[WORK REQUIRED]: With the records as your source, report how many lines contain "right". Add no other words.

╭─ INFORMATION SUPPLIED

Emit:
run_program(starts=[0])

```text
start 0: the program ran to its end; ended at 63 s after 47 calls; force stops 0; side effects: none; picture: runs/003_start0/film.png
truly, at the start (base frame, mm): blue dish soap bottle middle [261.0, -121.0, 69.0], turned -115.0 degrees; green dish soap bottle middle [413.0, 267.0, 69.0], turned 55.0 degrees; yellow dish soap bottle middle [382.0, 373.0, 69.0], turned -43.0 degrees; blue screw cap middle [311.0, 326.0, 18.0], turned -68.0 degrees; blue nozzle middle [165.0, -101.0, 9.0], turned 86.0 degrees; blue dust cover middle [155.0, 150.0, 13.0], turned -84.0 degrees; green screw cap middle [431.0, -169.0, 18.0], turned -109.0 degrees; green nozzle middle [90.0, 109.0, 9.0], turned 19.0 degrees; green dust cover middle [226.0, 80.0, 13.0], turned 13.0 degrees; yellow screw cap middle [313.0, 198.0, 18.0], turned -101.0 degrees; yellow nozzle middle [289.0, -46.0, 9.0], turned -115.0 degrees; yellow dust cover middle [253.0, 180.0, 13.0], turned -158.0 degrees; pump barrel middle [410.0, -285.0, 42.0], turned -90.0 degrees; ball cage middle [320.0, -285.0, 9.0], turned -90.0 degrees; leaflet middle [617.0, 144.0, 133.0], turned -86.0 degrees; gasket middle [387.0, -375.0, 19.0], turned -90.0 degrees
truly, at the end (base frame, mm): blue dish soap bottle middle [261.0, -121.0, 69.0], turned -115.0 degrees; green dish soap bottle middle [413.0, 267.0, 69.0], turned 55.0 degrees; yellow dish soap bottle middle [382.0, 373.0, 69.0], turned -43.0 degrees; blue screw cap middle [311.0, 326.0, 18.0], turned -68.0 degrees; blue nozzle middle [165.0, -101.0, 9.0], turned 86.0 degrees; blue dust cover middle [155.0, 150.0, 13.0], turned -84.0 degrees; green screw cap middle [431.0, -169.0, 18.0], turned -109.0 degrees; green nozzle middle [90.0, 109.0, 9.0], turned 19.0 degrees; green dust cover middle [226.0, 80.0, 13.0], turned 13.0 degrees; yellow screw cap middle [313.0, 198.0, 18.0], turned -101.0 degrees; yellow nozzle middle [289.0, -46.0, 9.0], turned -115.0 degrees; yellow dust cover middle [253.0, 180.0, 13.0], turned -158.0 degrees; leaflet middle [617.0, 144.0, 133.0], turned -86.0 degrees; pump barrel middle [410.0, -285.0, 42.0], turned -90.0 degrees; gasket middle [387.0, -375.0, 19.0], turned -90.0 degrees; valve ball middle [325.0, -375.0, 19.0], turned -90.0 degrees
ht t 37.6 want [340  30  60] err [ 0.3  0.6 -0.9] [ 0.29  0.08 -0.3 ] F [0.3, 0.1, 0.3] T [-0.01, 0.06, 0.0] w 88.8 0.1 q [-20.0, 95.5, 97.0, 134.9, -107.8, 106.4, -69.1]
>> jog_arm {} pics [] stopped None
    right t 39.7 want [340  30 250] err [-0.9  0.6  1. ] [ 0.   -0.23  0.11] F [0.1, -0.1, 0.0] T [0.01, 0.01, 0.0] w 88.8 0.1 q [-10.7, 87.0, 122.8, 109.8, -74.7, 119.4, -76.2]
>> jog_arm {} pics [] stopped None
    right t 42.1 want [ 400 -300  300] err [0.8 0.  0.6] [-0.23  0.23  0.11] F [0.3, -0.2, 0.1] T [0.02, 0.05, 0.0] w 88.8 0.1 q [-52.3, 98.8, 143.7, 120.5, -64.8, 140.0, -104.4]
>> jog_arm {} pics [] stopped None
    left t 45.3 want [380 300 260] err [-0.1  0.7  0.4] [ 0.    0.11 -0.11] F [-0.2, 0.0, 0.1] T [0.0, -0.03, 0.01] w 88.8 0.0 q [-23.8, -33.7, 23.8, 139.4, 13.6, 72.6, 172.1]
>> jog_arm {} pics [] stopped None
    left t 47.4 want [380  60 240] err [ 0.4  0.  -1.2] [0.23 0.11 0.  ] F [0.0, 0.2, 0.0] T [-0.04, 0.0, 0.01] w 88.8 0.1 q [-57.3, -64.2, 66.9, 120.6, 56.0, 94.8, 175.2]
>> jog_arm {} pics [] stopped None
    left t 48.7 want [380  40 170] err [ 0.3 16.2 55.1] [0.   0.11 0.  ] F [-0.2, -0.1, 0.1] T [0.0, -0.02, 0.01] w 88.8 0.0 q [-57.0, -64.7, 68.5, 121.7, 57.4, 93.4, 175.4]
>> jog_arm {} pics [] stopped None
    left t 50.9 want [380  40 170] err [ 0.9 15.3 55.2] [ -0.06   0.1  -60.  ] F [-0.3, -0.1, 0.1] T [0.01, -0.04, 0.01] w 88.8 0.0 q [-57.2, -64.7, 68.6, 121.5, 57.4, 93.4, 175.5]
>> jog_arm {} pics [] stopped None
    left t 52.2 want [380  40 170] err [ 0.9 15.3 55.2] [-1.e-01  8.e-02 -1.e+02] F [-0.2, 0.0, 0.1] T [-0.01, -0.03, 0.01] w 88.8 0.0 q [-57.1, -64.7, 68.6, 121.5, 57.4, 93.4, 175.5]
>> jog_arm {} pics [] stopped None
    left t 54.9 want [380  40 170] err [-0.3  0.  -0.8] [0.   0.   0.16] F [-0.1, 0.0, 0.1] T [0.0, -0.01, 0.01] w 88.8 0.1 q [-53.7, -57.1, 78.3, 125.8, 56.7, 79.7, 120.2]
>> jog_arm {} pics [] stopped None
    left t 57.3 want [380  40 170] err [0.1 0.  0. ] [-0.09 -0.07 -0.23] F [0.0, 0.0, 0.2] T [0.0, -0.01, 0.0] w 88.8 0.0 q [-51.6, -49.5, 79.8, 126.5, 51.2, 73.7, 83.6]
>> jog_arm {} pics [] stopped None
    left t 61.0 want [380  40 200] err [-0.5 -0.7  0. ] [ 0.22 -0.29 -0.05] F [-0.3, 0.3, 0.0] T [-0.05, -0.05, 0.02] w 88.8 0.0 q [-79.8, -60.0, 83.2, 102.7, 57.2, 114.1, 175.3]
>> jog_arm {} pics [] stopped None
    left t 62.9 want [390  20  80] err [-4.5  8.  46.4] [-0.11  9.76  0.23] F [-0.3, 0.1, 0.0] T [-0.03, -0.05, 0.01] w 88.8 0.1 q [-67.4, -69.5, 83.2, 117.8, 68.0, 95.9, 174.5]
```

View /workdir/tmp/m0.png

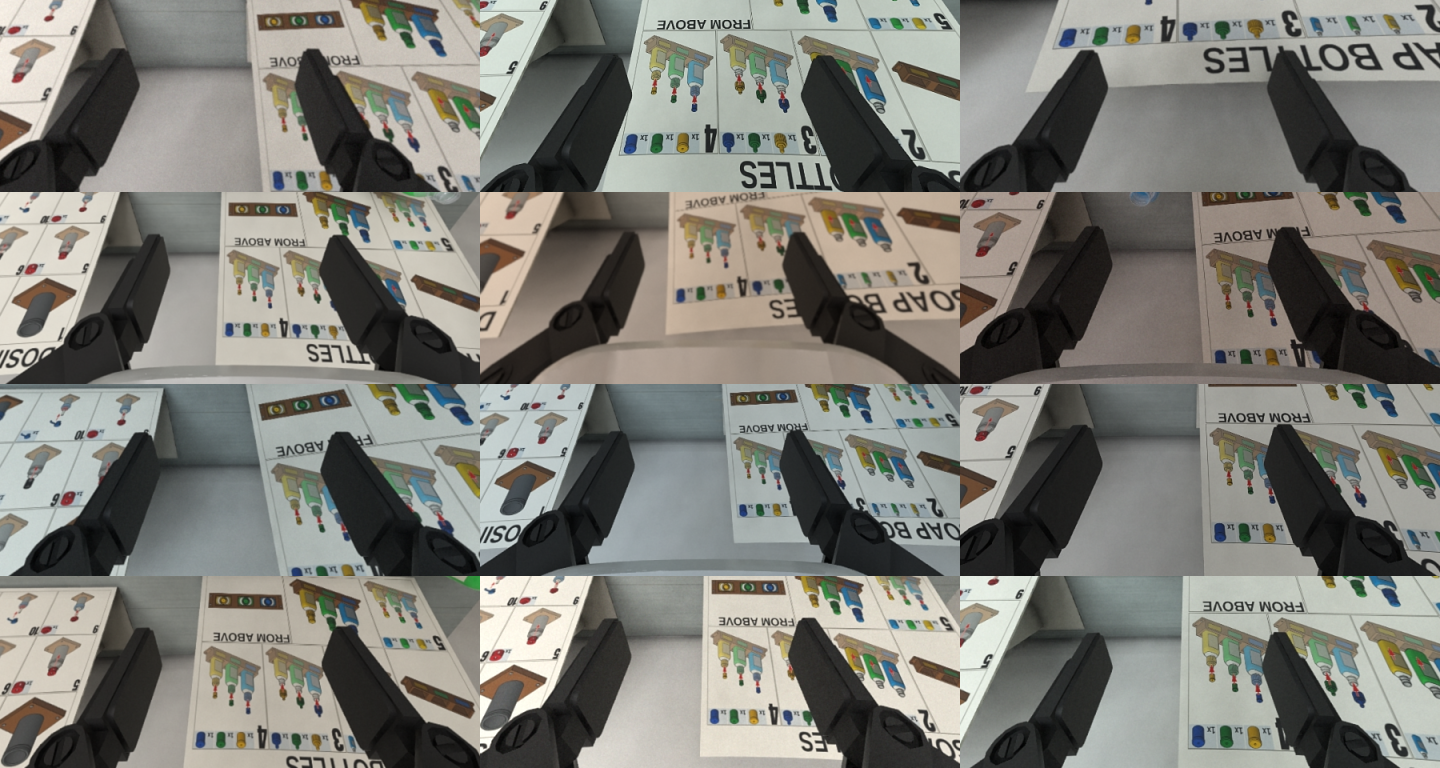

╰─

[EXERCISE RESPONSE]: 2